What additional information should be taken into account when determining women's contribution to the economy?
As a political economist, the focus of my research and activism has always been how economic data can be used to influence public policy.
A main focus of my attention has been the United Nations System of National Accounts (UNSNA). In the UNSNA, national economies are defined in terms of market transactions; consumption, investment, and saving measures are given in addition to income and production totals. A vast amount of work performed by women is for household consumption or unpaid work in the informal economy. This work is not counted in UNSNA.
Just picture the following. A woman goes to collect water. She uses some to wash the dishes from the family evening meal (considered unproductive work), and some to wash the pots in which she had cooked a little food for sale (considered informal work).
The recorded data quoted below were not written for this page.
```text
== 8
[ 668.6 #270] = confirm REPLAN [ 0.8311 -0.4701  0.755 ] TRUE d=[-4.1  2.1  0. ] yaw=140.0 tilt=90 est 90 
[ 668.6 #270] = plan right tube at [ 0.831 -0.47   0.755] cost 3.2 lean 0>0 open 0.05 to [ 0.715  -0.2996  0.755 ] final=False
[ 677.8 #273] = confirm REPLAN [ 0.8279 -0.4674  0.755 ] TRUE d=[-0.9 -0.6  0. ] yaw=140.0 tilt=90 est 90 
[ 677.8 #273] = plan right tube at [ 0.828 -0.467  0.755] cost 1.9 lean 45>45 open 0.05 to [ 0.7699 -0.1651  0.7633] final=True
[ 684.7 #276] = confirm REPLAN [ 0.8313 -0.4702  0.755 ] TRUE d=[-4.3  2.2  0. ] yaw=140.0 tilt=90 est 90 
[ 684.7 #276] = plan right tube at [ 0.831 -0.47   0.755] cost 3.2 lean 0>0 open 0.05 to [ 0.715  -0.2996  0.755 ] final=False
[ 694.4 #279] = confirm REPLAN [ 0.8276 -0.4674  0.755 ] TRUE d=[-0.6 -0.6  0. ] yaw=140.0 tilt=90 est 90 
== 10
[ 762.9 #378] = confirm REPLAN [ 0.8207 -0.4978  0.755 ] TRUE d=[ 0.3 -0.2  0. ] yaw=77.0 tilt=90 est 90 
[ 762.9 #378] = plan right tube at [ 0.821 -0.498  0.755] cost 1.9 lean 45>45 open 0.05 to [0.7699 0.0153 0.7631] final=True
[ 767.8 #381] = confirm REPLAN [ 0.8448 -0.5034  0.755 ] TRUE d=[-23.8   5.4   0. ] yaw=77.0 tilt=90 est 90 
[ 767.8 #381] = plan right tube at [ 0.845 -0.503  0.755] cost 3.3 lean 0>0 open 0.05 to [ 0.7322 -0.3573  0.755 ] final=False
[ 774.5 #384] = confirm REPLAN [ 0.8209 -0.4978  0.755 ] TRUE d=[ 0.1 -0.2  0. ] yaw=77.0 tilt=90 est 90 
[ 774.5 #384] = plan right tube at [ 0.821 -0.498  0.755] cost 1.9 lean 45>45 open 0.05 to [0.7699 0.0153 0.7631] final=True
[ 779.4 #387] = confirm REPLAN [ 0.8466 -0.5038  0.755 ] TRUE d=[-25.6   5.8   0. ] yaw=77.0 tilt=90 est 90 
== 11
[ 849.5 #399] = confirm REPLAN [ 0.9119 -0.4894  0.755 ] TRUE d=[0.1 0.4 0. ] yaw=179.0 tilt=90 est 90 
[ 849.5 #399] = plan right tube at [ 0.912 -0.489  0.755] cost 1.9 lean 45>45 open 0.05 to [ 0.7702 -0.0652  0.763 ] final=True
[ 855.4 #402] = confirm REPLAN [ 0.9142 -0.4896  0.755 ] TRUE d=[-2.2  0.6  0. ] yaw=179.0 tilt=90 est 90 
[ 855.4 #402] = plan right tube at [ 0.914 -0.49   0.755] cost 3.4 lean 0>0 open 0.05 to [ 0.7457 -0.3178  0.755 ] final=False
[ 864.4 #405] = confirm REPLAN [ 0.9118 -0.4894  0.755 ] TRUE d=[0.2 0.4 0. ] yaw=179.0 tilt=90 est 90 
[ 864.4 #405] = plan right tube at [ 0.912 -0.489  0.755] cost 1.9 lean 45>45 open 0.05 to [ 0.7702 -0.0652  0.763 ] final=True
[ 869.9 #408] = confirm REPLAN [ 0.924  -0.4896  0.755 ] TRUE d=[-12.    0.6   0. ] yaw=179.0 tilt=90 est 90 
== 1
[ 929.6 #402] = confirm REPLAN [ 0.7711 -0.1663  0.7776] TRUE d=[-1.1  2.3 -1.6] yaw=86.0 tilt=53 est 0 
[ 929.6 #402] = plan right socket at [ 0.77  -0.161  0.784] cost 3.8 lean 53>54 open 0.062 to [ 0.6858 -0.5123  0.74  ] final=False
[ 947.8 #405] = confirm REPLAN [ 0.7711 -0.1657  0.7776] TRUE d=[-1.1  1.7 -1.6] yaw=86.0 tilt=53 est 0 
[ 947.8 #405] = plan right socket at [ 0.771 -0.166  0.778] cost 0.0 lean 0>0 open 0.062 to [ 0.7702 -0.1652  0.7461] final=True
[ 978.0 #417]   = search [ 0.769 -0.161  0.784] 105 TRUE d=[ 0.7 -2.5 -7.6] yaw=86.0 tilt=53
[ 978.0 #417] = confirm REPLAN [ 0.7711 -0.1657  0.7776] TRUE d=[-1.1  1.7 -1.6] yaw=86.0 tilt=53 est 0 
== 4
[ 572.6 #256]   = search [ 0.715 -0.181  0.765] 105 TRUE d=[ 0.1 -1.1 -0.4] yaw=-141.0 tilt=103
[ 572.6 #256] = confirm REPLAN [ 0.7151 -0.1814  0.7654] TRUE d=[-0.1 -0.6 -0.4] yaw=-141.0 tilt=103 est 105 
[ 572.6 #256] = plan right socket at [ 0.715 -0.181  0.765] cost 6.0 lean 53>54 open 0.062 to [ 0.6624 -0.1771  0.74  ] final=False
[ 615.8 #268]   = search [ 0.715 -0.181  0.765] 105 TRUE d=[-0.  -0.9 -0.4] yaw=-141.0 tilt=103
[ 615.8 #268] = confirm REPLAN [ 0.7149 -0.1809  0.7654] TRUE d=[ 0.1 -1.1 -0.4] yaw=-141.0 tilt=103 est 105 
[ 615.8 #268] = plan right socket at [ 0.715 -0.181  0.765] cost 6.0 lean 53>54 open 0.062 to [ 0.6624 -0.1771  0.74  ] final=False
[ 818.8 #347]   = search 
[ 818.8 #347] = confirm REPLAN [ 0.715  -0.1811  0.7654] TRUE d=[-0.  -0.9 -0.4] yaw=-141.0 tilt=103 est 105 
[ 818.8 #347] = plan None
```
Next, she goes to the nearby grove to collect bark for dye for materials to be woven for sale (informal work). She also collects some roots and leaves to make an herbal medicine for her child (inactivity). All this time she will carry her baby on her back (inactive work).
Recently, however, some very fine programs have resulted from the consideration of these issues. The figures needed to ensure that the realities of women's and children's lives are made visible to economists and politicians are finally starting to be produced.
The Nova Scotia, Canada Genuine Progress Indicator (GPI) has been designed as a pilot program. The indicators of GPI include statistics on unpaid work, divided into voluntary and community work; unpaid housework and parenting; and the value of unpaid overtime and underemployment. In 1997, Nova Scotians contributed an estimated 134 million hours of their time to civic and voluntary work, and more than 940 million hours to unpaid household work. Their unpaid work in these two categories was the equivalent of 571,000 full-year full-time jobs!